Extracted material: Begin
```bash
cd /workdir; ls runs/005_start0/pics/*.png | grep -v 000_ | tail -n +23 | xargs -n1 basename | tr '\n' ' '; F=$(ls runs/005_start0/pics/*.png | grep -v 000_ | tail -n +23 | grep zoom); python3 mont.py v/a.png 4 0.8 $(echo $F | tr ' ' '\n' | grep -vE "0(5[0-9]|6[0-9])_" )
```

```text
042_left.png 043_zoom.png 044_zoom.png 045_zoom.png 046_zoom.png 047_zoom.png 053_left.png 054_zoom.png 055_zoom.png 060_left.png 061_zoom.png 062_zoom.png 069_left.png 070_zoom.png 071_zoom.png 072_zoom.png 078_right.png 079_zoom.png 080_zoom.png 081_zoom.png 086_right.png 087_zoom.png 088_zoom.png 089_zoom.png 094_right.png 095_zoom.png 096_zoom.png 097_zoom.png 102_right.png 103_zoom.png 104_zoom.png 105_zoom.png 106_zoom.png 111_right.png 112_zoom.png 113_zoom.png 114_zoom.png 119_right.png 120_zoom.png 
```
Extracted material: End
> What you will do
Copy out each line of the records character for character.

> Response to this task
```bash
cd /workdir; ls runs/005_start0/pics/*.png | grep -v 000_ | tail -n +23 | xargs -n1 basename | tr '\n' ' '; F=$(ls runs/005_start0/pics/*.png | grep -v 000_ | tail -n +23 | grep zoom); python3 mont.py v/a.png 4 0.8 $(echo $F | tr ' ' '\n' | grep -vE "0(5[0-9]|6[0-9])_" )
```

```text
042_left.png 043_zoom.png 044_zoom.png 045_zoom.png 046_zoom.png 047_zoom.png 053_left.png 054_zoom.png 055_zoom.png 060_left.png 061_zoom.png 062_zoom.png 069_left.png 070_zoom.png 071_zoom.png 072_zoom.png 078_right.png 079_zoom.png 080_zoom.png 081_zoom.png 086_right.png 087_zoom.png 088_zoom.png 089_zoom.png 094_right.png 095_zoom.png 096_zoom.png 097_zoom.png 102_right.png 103_zoom.png 104_zoom.png 105_zoom.png 106_zoom.png 111_right.png 112_zoom.png 113_zoom.png 114_zoom.png 119_right.png 120_zoom.png 
```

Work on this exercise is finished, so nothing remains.